Death is a tough subject for most of us to talk about and yet, to state the obvious, it's something every one of us will go through at some point. We need to talk about it. We need to stop making it this dark, scary thing and really take a look at what happens to our body and our soul when we die. It would be beneficial for all of us to learn how to have open discussions with our loved ones when they are in their dying process and when we are going through our own dying process. (My mother told me how glad she was that we could talk about her dying because it was some-thing she needed to be able to share.)
When I first began writing this book two years ago, I was in the process of losing someone very dear to me, and I hated it. I didn't want his physical body to be so sick. I didn't want to see him waste away to nothing. This man had been a professional basketball player during his prime years. He had been a big man, full of vitality, and the process of his dying from cancer robbed him of all that. There was a growth on his vocal cords that turned his once deep, Barry White voice into a whisper. He had no appetite and walked with a cane so that he wouldn't fall down. The dying process slowly shuts down our physical body, and it's something none of us wants to go through — or watch our loved ones go through.
This book covers a wide range of information about death, beginning with a simple chapter about what the soul is and then a chapter about the stages that the physical body goes through in the dying process. Most of the book explains death and dying from the soul's perspective, and I include lots of stories about people I know who have died and my own experiences communicating with the dead. The final chapter includes suggestions on how to move through grief or comfort someone who is grieving, whether this is due to the loss of a loved one or their own impending death.
Throughout the book I refer to the Elders. These are wise counselors on the other side who have already lived their lives and now spend their time advising our souls about the choices we are making. A wonderful group of loving and accomplished souls, they help us make the wisest decisions for our souls' growth and development.

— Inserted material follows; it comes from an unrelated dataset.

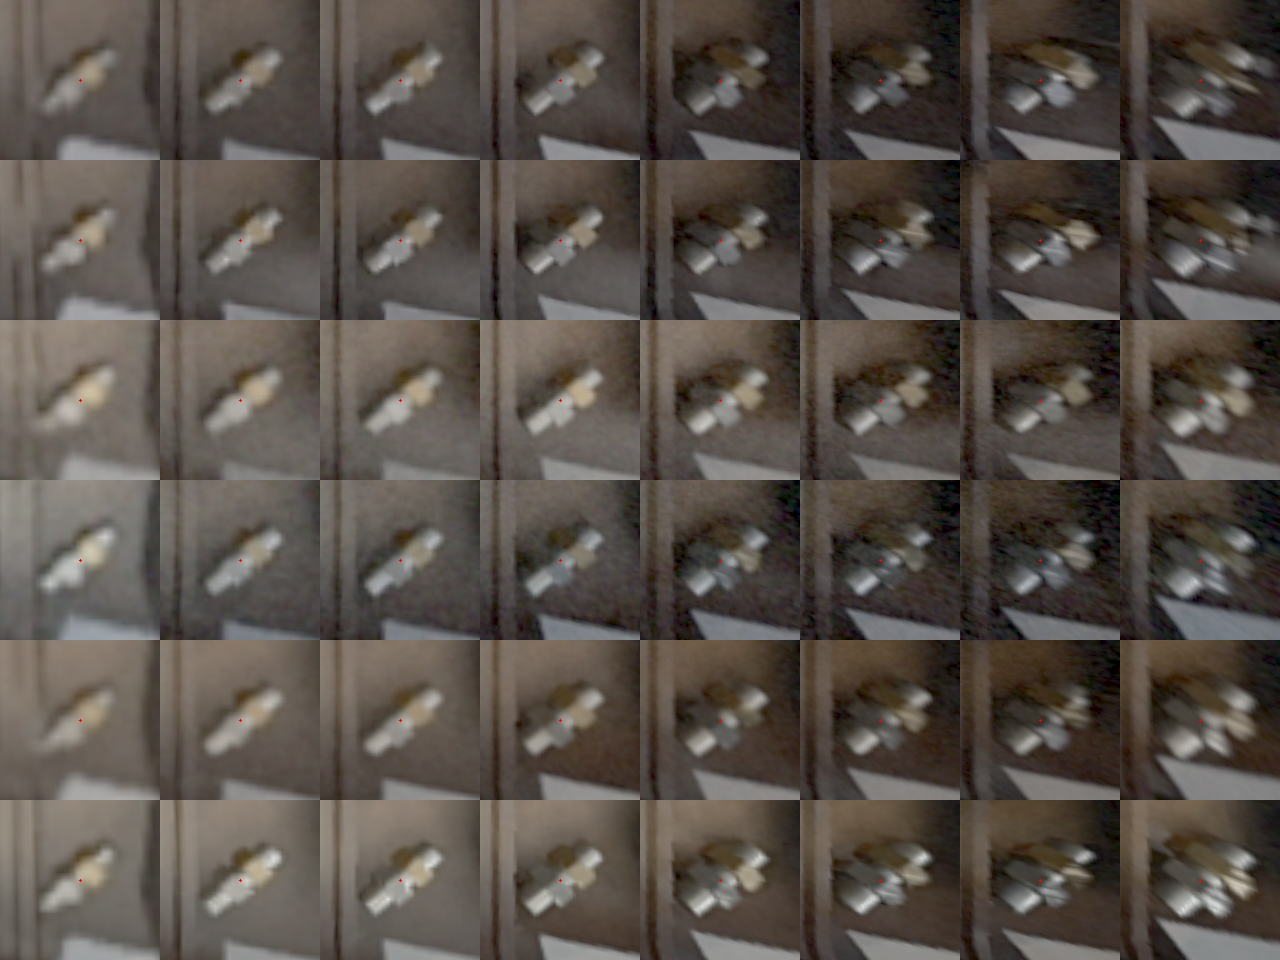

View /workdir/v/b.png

Angels also help guide us. They too are wise beings, but they are different in that they have never lived here on the earth plane.
Each of us also has spirit guides, souls who have been assigned to us to keep us on our path and help us accomplish the things we set out to do in this lifetime. Unlike the Elders, spirit guides may or may not be finished with their own souls' development; they aren't necessarily all-wise like the Elders and angels. You may have the same guides throughout your life, or your guides may change during your life 's major transitions.
I hope this book brings you a great deal of comfort. What I have learned and experienced has not just expanded my perspective but also cemented my belief that life and death are good, and that both make for the fascinating adventure that is our existence. Everything in these pages is based on actual experiences I've had and is true to the best of my understanding.